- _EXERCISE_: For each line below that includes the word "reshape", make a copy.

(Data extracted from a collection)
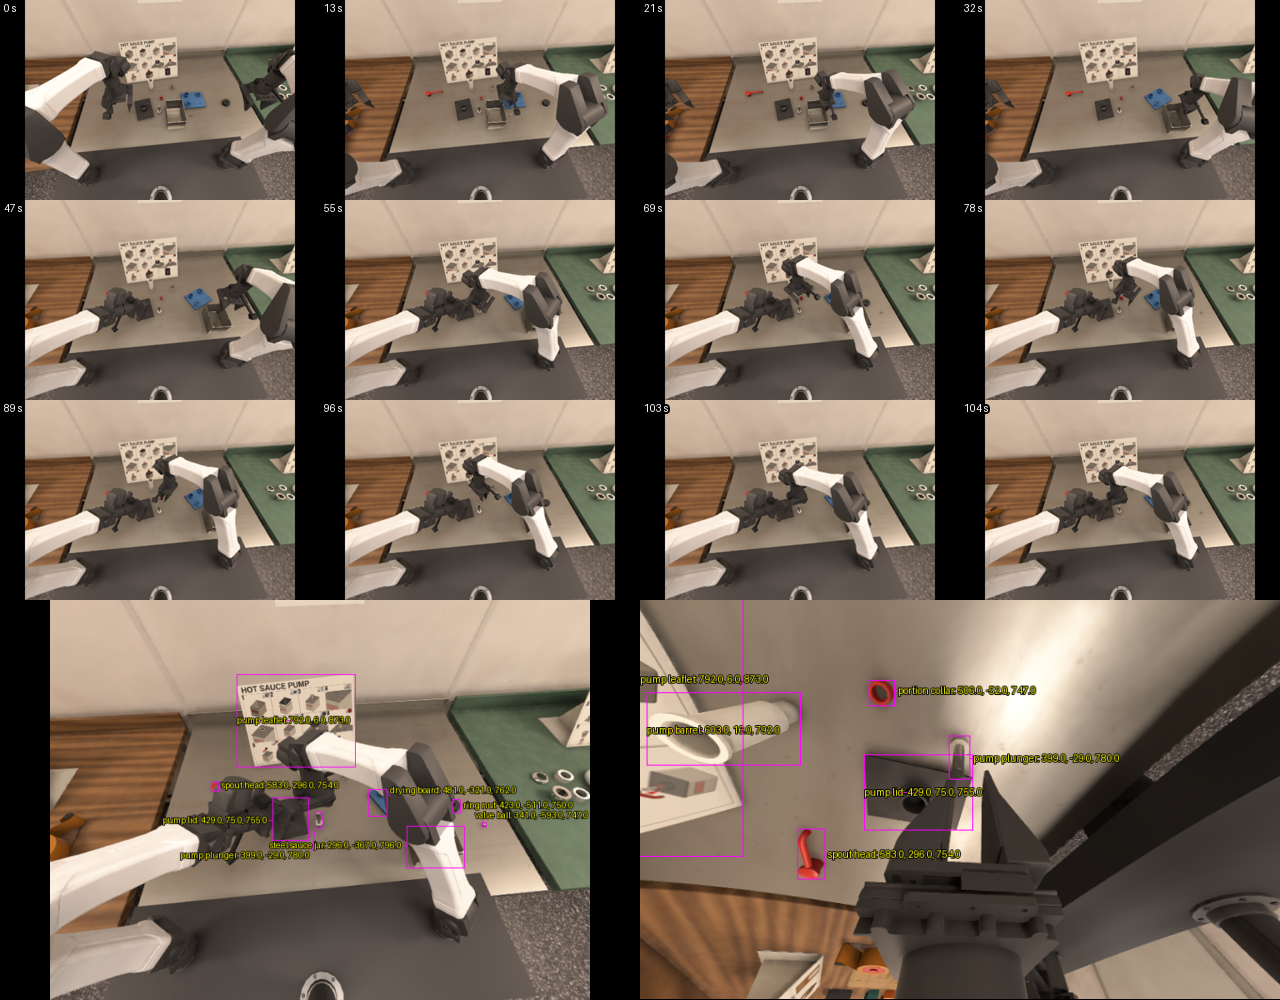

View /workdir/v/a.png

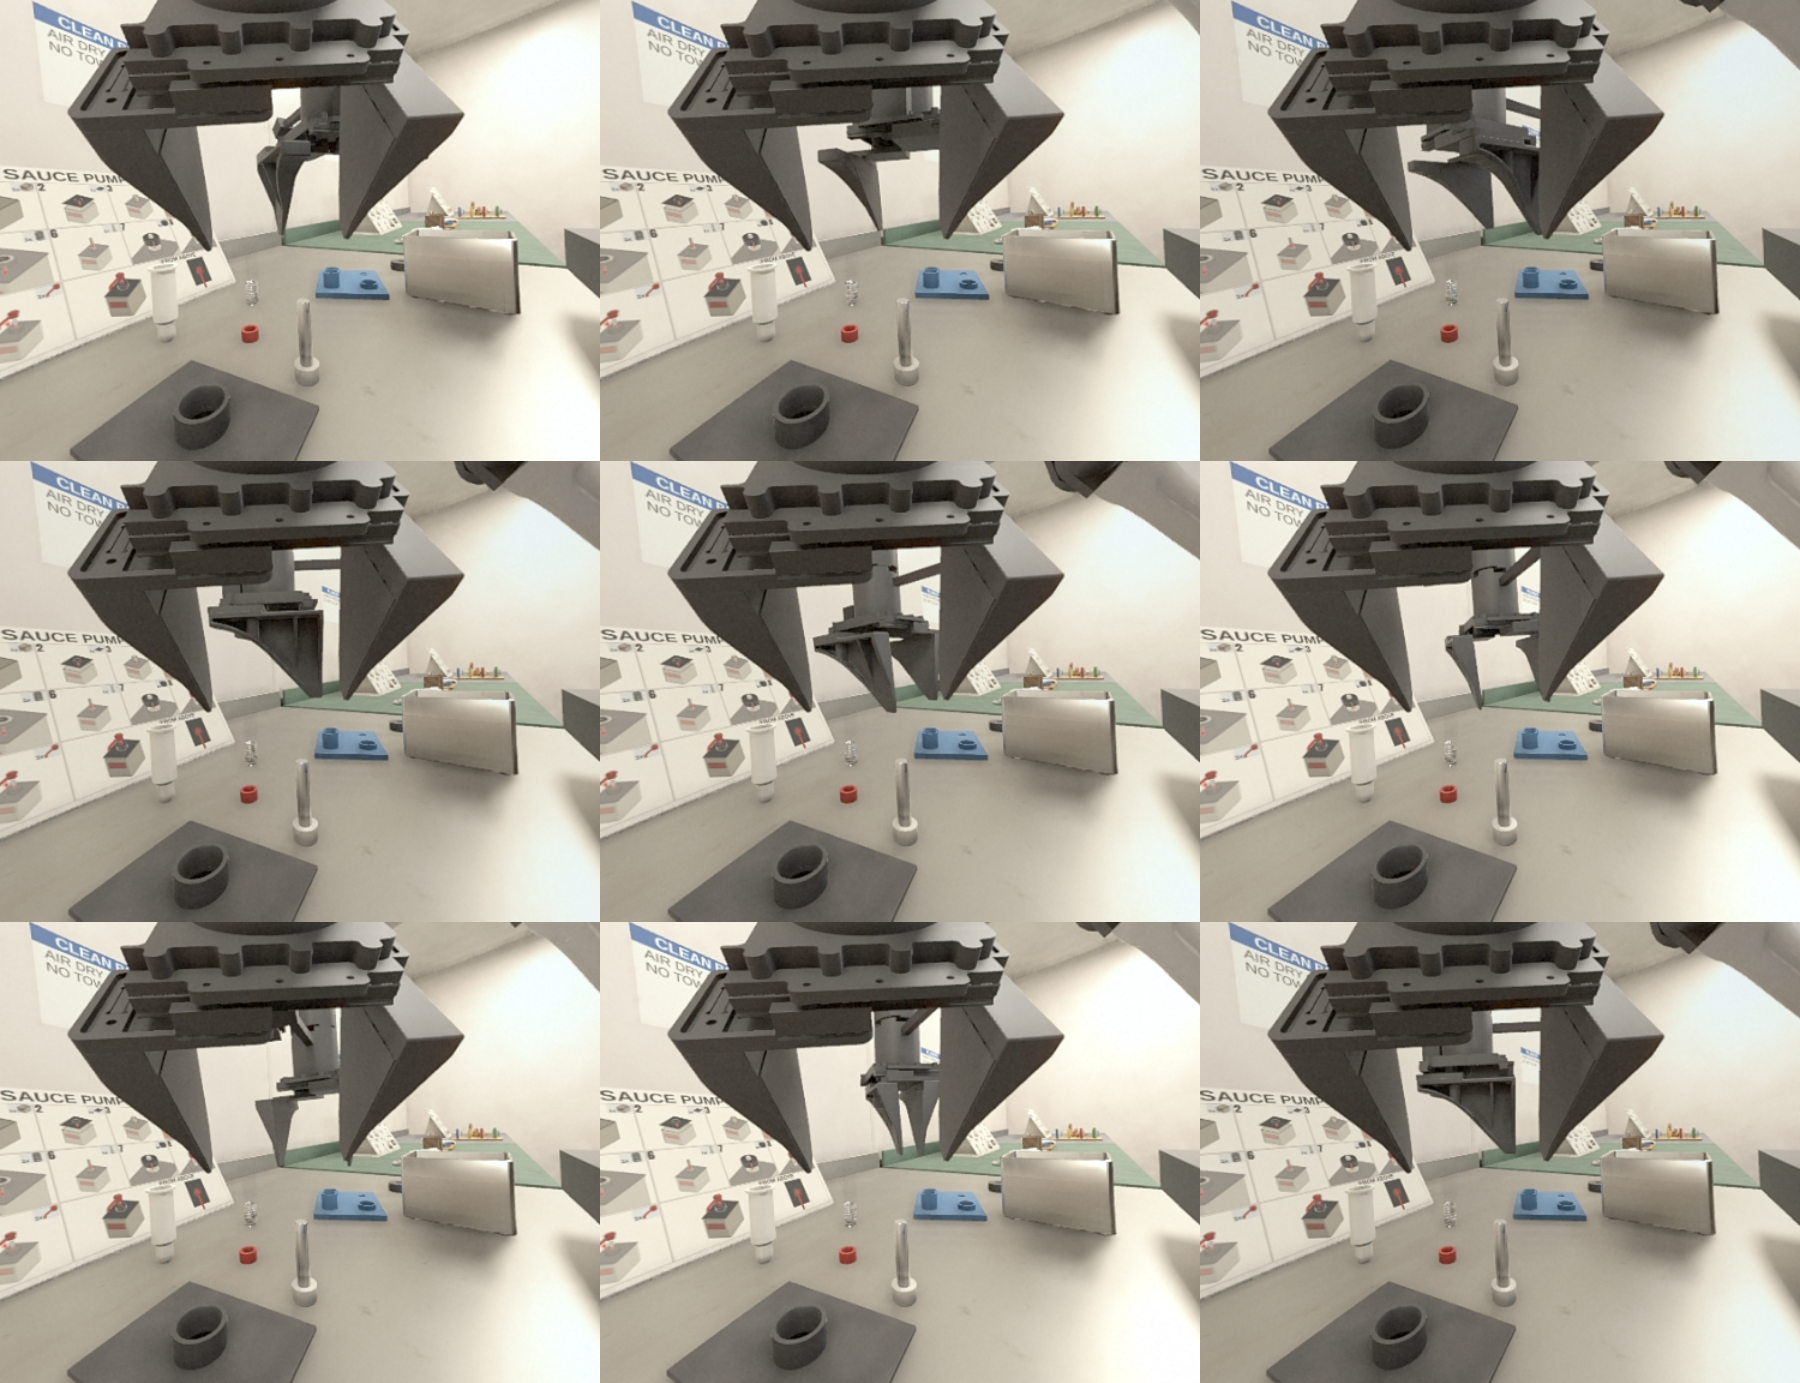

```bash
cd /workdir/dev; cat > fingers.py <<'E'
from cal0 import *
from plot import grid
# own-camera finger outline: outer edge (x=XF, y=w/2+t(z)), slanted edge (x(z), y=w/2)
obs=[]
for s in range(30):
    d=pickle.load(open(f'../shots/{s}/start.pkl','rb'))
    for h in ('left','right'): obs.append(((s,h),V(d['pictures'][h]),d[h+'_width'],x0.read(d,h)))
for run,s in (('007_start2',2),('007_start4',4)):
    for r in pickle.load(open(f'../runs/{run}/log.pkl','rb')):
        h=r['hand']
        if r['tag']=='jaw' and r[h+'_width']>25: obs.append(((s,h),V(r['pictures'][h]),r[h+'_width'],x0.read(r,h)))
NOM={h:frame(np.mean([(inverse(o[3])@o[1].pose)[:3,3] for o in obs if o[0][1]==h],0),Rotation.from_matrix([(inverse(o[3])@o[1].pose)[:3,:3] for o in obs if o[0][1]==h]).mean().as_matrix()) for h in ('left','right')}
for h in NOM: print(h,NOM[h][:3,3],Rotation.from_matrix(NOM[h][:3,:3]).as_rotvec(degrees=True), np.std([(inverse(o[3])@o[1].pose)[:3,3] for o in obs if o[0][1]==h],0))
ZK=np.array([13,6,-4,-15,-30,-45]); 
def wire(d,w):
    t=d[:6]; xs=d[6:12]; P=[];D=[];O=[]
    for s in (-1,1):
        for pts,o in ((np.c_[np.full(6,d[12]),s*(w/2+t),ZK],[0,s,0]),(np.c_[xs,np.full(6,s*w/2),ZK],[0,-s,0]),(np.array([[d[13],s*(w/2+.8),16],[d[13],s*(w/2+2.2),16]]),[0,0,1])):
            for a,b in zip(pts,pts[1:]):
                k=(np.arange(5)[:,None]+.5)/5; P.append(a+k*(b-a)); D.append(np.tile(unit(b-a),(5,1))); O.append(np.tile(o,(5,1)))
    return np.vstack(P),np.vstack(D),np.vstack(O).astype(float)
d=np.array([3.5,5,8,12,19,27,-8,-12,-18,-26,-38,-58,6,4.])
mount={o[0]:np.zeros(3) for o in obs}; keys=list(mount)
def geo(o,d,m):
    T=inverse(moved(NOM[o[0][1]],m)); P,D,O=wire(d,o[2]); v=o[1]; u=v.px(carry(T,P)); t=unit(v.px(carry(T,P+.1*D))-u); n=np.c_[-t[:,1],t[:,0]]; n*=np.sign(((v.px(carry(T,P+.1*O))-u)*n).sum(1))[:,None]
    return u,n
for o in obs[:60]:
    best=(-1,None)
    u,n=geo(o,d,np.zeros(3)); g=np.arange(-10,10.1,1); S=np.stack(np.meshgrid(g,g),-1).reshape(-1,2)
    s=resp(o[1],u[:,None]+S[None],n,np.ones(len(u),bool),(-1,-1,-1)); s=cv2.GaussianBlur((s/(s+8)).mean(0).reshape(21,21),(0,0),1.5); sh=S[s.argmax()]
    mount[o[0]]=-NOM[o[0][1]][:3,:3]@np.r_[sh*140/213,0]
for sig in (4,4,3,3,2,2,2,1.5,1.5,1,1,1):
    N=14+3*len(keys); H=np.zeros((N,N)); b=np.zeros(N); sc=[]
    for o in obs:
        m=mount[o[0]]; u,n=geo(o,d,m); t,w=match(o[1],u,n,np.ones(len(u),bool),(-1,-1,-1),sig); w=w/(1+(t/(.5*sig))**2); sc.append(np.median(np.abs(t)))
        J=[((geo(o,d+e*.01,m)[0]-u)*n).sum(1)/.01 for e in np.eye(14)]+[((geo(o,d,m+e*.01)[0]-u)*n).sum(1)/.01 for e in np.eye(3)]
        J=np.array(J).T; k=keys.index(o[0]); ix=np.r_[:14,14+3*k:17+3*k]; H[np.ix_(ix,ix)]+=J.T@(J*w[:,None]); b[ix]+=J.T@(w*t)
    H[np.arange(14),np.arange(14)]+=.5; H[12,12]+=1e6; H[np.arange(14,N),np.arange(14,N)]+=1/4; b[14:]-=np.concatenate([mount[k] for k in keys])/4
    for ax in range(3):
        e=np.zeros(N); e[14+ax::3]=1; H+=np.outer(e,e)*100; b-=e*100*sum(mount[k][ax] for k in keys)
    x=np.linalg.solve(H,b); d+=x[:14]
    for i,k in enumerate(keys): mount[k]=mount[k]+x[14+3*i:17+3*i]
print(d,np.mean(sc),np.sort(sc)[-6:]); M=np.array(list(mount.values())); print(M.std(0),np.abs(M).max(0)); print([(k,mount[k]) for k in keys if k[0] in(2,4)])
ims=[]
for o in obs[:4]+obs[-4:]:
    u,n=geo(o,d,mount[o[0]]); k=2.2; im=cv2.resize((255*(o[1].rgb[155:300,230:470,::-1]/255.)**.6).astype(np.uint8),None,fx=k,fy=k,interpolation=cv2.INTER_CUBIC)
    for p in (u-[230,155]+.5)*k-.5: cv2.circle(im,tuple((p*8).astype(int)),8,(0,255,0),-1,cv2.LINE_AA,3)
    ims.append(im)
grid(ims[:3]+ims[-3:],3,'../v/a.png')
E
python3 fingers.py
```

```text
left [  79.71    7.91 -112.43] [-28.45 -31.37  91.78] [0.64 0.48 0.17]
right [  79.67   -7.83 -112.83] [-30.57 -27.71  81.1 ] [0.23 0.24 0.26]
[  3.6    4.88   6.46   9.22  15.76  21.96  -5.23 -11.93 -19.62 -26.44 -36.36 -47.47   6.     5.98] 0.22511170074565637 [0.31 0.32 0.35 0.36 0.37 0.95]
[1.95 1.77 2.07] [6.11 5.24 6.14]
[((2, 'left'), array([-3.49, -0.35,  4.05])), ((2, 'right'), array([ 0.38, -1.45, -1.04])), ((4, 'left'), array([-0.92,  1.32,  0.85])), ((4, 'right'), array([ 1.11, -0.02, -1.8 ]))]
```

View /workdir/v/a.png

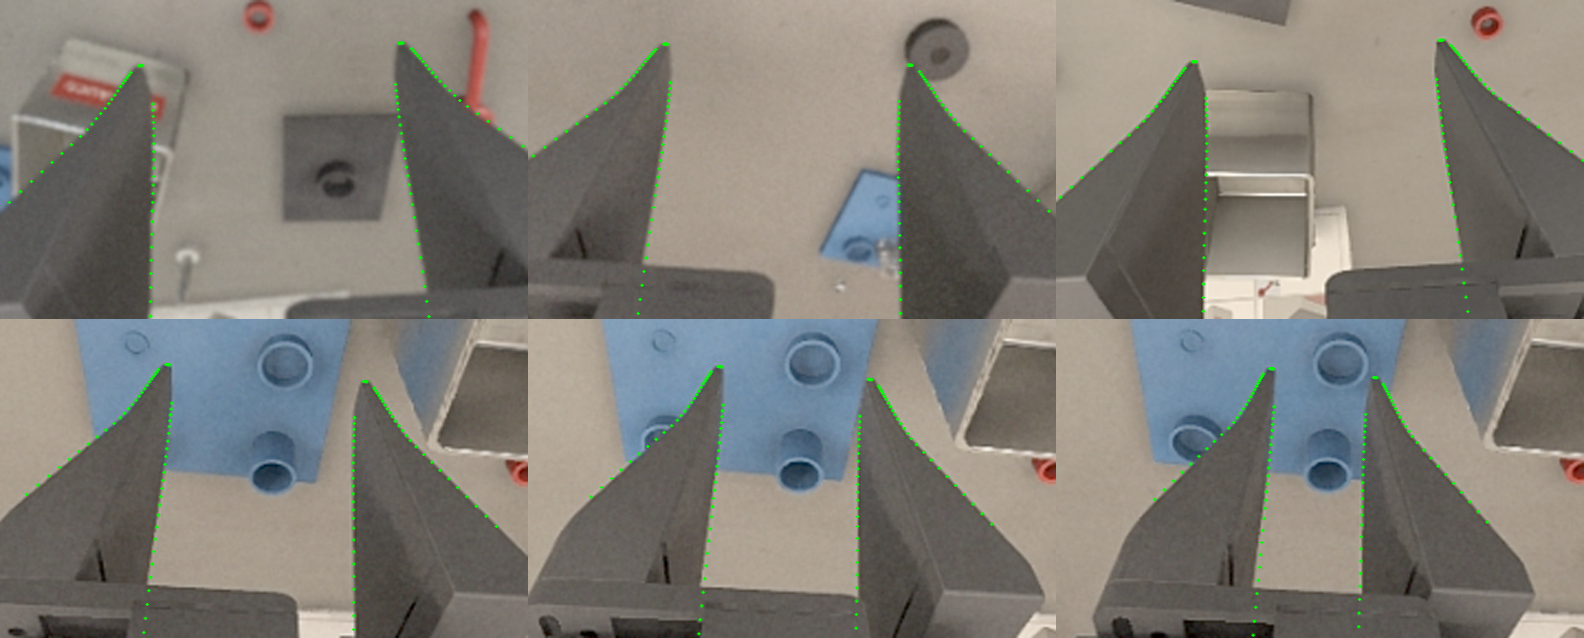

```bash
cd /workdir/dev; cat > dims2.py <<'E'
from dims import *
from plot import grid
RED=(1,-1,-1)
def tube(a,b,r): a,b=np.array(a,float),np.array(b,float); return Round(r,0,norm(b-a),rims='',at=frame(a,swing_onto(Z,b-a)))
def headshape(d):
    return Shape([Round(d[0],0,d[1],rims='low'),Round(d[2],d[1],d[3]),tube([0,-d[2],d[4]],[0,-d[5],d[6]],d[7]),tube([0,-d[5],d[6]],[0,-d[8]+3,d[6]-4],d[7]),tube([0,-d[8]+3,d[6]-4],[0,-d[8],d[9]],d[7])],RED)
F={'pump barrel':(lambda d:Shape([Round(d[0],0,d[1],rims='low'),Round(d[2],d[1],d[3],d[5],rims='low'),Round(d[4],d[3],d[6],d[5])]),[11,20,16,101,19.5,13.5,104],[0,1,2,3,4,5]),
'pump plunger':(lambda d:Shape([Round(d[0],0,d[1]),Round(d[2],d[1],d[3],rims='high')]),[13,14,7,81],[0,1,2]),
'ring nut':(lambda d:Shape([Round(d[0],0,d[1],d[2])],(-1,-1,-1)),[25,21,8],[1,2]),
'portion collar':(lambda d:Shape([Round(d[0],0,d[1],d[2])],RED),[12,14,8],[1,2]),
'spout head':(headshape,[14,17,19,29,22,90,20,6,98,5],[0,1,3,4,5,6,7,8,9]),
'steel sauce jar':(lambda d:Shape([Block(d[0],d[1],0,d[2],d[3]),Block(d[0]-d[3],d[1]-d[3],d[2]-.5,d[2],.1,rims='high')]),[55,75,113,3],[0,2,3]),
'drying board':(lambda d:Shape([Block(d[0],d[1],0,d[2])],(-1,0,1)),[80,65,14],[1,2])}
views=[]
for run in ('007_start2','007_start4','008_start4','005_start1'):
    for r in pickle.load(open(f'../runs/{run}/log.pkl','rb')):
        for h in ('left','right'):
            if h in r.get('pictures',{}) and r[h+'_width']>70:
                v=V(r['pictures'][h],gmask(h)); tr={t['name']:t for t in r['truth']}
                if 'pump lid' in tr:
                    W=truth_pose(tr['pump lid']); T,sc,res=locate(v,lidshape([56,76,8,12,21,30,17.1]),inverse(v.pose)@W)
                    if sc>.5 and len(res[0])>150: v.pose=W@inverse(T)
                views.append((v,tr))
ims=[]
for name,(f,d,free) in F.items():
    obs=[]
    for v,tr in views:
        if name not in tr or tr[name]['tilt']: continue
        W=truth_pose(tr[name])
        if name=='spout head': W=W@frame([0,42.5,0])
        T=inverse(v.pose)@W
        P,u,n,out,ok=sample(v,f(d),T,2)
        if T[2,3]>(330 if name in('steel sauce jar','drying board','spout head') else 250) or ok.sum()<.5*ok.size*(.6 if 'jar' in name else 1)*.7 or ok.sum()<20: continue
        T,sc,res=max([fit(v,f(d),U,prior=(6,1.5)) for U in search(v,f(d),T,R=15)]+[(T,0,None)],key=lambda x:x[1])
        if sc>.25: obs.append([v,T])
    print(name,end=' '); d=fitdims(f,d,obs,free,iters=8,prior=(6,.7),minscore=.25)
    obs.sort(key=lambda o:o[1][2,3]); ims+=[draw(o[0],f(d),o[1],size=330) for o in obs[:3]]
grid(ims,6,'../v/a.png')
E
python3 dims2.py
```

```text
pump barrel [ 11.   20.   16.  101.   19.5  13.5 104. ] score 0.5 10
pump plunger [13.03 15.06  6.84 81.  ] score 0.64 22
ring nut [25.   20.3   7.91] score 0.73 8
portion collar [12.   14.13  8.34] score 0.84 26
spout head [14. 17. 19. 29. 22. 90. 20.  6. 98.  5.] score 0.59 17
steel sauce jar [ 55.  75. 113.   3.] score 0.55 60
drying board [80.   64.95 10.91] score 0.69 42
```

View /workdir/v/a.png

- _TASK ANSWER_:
    u,n=geo(o,d,np.zeros(3)); g=np.arange(-10,10.1,1); S=np.stack(np.meshgrid(g,g),-1).reshape(-1,2)
    s=resp(o[1],u[:,None]+S[None],n,np.ones(len(u),bool),(-1,-1,-1)); s=cv2.GaussianBlur((s/(s+8)).mean(0).reshape(21,21),(0,0),1.5); sh=S[s.argmax()]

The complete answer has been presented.